A importância da participação da família neste contexto é ainda enfatizada no que se refere às possibilidades de ressocialização do egresso do sistema prisional. De acordo com Machado (2008), a ressocialização é entendida como sinônimo de reeducação, reforma e reintegração de alguém à sociedade, baseada tanto no trabalho de reestruturação psicossocial do sujeito que cometeu um delito, como na preparação da sociedade para recebê-lo ao final do cumprimento de sua pena.

Conforme Jardim e Aguinsky (2009), o Estado não só entende que o tratamento penal está vinculado à participação dos familiares, como desloca a eles parte das responsabilidades por este tratamento e pela ressocialização que, por lei, são atribuições do Poder Executivo. Este deslocamento de responsabilidades se expressa desde a expectativa de que a família supra insumos materiais básicos para a sobrevivência do individuo na prisão (como itens de higiene, medicação, etc), de que ofereça contínuo apoio emocional à pessoa privada de liberdade, até de que ela esteja preparada para receber o seu familiar quando do fim do cumprimento de sua pena. É a partir de um cenário claro de falta de informação, apoio e assistência oficiais - da instituição prisão, do judiciário e de outros serviços públicos - que questionamos a delegação à família da responsabilidade pelo processo de ressocialização de egressos do sistema prisional.

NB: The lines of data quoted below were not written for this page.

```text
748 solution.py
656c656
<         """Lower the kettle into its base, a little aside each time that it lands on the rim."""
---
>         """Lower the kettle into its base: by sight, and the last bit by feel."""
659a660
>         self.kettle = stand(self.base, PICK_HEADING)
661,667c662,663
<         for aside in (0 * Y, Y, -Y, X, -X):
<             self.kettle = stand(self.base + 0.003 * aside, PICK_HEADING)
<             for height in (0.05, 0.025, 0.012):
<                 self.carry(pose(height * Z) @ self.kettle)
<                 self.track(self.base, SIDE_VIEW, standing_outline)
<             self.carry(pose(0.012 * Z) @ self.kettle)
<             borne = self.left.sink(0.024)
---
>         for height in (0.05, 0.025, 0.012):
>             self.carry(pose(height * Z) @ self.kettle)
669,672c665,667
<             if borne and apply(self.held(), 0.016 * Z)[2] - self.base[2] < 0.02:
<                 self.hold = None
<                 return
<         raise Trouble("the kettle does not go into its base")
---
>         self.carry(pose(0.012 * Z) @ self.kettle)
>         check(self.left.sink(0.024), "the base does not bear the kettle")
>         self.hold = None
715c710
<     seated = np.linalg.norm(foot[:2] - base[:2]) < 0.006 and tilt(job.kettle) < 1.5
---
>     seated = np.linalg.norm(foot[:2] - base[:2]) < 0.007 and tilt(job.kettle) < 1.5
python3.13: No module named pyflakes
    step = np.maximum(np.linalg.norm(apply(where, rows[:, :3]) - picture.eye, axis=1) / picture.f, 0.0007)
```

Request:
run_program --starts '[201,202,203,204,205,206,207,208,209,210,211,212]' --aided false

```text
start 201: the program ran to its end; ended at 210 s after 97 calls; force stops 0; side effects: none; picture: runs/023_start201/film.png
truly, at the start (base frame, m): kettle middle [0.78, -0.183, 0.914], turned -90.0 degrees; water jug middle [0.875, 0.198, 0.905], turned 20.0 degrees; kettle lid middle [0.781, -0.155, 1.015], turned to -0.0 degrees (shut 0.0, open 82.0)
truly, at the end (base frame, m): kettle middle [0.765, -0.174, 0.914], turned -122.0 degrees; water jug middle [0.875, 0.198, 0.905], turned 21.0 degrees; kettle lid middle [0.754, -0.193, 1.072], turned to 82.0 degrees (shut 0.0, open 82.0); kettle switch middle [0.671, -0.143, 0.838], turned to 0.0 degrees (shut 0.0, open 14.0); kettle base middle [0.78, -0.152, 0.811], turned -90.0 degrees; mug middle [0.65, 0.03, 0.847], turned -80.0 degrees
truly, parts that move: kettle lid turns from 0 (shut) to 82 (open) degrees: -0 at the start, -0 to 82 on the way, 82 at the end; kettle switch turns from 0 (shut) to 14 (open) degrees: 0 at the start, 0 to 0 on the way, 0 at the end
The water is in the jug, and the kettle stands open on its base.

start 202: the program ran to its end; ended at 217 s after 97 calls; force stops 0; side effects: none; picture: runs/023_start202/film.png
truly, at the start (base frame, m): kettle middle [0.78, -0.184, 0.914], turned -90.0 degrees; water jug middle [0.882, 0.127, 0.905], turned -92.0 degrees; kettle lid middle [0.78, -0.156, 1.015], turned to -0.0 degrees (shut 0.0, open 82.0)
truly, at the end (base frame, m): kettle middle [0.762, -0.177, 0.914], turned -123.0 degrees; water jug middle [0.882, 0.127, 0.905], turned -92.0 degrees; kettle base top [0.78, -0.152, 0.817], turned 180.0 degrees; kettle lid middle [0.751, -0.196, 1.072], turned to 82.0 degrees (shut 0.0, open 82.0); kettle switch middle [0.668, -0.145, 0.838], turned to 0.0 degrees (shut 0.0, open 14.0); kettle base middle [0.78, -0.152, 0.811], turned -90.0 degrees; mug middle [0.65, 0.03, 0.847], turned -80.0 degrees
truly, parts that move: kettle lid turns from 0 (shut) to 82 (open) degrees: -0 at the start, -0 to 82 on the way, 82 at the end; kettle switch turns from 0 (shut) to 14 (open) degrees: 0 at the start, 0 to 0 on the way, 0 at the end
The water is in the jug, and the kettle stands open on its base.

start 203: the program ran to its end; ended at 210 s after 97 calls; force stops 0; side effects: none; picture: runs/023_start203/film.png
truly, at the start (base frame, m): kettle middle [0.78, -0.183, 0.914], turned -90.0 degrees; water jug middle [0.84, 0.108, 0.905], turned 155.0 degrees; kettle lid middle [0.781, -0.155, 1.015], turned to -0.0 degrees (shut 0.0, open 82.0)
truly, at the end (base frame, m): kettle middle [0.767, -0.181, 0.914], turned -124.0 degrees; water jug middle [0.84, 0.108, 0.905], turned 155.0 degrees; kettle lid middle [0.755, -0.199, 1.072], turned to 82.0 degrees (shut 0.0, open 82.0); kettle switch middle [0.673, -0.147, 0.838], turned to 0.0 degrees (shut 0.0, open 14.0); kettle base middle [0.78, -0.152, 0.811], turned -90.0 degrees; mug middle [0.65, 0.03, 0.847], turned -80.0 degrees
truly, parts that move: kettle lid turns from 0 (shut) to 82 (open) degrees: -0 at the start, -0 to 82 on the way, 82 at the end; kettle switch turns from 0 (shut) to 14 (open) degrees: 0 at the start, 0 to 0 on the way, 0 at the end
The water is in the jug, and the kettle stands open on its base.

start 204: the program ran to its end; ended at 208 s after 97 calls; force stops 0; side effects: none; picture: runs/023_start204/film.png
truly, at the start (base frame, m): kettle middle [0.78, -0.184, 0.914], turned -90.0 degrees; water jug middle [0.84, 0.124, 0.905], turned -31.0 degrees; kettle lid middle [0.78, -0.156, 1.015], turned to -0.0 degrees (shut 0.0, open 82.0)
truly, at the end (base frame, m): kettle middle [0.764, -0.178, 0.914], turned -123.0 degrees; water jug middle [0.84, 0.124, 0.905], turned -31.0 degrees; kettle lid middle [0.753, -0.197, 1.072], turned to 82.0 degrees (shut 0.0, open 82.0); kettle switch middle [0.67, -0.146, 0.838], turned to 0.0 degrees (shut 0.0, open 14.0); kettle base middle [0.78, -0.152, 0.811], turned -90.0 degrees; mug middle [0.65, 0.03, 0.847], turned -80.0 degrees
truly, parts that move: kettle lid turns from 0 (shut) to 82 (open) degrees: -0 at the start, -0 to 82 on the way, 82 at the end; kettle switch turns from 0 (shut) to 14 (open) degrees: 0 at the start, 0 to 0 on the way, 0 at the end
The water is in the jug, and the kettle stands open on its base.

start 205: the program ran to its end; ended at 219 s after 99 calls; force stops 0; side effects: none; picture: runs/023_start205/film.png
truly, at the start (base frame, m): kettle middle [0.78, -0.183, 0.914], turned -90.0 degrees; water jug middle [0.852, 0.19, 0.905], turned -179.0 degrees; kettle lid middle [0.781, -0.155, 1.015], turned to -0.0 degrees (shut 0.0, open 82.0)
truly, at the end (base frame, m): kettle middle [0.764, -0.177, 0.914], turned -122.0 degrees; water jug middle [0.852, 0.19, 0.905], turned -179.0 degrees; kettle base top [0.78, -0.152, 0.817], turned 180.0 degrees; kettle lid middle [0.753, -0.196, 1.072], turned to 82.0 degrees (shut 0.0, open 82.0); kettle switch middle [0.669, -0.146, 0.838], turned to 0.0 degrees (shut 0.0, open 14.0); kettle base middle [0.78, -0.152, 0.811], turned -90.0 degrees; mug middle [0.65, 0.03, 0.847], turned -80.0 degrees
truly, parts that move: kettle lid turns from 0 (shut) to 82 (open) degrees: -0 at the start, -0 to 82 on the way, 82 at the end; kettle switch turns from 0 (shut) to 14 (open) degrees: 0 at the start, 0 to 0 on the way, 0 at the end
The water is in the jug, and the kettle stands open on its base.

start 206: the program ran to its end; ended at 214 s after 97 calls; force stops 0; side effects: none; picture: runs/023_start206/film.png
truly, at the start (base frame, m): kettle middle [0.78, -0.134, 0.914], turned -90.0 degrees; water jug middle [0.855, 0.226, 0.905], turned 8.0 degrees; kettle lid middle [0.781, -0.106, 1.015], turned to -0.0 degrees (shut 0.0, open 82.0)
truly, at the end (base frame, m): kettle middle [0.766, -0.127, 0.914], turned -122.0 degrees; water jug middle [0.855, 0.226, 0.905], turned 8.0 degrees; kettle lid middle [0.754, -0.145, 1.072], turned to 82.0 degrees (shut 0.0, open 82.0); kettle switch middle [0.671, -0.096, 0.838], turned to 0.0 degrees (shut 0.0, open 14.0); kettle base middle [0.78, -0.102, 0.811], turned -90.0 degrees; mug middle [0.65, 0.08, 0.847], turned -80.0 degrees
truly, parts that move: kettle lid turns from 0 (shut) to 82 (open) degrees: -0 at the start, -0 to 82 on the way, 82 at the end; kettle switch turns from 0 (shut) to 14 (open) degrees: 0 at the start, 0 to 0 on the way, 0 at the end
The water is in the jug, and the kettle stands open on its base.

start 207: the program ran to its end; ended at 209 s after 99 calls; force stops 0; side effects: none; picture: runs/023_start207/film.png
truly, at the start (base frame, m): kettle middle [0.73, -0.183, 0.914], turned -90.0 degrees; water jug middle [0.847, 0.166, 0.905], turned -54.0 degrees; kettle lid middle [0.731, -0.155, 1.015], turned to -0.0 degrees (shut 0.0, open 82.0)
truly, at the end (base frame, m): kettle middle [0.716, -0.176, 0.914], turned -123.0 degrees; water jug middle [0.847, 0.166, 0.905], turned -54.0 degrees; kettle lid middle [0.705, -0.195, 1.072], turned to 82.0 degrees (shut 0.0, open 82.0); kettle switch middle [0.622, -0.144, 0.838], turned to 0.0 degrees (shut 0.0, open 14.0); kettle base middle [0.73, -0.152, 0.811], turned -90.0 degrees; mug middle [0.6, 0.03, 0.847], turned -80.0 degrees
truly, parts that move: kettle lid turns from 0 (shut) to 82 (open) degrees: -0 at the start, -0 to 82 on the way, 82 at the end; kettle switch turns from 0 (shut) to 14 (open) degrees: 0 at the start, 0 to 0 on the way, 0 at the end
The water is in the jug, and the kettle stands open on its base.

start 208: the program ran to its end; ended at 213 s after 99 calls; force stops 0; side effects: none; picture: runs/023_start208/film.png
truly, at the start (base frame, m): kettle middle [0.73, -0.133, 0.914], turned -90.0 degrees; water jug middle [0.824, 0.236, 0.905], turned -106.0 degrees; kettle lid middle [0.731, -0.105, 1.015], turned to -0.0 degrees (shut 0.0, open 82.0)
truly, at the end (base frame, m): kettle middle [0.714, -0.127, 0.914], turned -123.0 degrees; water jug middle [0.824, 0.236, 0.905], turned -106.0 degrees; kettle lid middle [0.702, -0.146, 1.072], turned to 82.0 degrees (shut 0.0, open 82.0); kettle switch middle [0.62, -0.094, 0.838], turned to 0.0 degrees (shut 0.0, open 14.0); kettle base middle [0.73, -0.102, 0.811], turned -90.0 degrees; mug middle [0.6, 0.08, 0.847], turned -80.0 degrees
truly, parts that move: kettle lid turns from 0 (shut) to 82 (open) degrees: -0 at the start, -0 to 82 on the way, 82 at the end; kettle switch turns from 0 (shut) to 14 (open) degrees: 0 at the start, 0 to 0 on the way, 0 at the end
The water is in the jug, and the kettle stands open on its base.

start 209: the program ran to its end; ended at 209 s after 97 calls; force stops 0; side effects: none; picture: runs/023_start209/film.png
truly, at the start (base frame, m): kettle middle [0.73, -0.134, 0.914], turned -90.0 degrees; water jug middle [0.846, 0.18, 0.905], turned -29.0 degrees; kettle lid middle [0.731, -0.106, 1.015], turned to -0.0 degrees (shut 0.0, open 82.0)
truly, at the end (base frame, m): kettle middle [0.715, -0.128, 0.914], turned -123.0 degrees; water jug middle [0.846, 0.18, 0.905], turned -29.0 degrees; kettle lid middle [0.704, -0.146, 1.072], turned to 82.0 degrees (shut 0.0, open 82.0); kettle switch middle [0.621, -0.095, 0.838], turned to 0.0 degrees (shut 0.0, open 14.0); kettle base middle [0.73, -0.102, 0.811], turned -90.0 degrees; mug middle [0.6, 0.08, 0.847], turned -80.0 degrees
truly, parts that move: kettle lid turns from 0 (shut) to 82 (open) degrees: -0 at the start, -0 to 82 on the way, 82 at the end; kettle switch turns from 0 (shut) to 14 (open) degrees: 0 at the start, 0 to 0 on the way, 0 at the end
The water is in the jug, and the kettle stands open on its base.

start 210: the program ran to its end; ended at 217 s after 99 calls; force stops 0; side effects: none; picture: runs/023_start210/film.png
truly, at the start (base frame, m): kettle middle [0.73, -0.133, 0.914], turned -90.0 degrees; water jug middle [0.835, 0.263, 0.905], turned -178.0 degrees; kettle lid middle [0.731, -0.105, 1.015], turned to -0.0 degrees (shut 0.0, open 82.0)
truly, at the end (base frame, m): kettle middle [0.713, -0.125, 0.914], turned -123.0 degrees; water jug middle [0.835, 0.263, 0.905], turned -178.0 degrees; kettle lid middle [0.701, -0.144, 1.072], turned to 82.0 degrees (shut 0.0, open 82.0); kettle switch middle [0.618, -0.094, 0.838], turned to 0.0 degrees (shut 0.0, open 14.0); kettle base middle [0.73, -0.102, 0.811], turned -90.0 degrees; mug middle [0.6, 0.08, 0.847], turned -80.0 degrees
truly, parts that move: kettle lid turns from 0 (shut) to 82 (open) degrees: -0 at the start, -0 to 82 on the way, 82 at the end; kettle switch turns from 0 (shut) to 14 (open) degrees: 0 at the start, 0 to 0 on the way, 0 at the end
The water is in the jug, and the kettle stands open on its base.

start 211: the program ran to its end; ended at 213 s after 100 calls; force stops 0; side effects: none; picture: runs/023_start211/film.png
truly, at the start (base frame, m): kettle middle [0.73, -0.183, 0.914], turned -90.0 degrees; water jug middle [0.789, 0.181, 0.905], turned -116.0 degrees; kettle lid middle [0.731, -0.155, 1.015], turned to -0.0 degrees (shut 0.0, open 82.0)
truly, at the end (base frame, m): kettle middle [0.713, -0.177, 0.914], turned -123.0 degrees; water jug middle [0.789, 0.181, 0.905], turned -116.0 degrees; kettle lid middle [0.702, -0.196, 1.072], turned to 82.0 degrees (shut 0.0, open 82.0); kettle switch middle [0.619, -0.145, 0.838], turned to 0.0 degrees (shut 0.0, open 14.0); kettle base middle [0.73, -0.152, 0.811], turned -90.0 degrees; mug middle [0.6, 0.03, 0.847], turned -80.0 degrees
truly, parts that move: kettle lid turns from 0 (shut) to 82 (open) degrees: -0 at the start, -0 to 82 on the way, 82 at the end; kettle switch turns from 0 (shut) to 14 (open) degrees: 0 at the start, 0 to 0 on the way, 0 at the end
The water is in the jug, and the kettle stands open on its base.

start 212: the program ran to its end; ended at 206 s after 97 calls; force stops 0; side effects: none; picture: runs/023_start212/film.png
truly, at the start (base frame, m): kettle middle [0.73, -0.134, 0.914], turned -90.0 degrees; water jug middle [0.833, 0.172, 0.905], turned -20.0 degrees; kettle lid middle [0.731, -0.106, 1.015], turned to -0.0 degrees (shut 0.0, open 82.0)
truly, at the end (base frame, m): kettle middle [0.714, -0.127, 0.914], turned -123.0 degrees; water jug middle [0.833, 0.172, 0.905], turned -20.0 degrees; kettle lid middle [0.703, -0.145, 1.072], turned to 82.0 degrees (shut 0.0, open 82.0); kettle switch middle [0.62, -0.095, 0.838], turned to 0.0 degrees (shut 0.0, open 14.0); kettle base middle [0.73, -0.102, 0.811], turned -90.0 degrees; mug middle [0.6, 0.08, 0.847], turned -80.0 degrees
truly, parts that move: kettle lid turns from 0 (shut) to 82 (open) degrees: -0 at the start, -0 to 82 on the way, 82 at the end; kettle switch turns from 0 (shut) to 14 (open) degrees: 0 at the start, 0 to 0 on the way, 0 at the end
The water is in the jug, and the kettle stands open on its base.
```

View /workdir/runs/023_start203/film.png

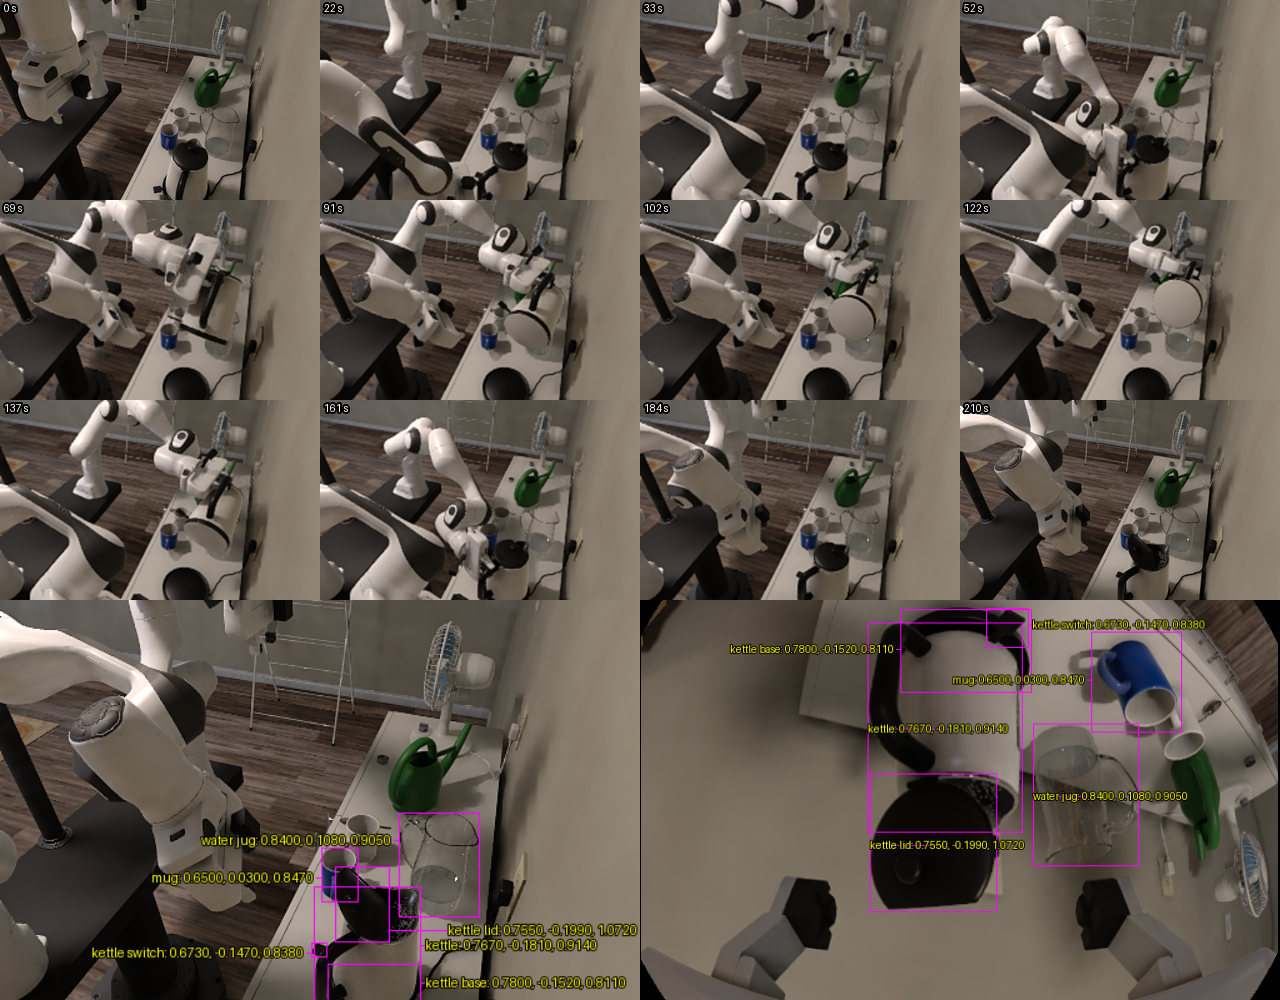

Se por um lado as consequências provocadas pela prisão podem ser mais facilmente enfrentadas quando a família oferece suporte ao apenado, por outro a manutenção dos laços familiares no cárcere é prejudicada por variadas questões. Estas dizem respeito à organização das unidades prisionais - como a distância da prisão em relação às moradias dos familiares ou a revista invasiva realizada em dias de visitação -, bem como ao estigma depositado nas famílias de pessoas presas (Buoro, 1998; Silva & Magalhães, 2007; Spagna, 2008). O impacto destas questões dificultadoras é experimentado de forma particularmente intensa pelos familiares em função da fragilidade de suas próprias redes de apoio social, tanto formais quanto informais.

No caso específico de mulheres que visitam homens em situação de cárcere, a fragilidade de suas redes de apoio social é evidenciada pela criação de redes informais nos horários de visita, quando compartilham sentimentos, dificuldades e sonham juntas que a liberdade do companheiro se concretize em breve (Guimarães et al., 2006). O espaço prisional passa a se configurar como um lugar de encontro e de troca de experiências, onde as mulheres se apóiam mutuamente.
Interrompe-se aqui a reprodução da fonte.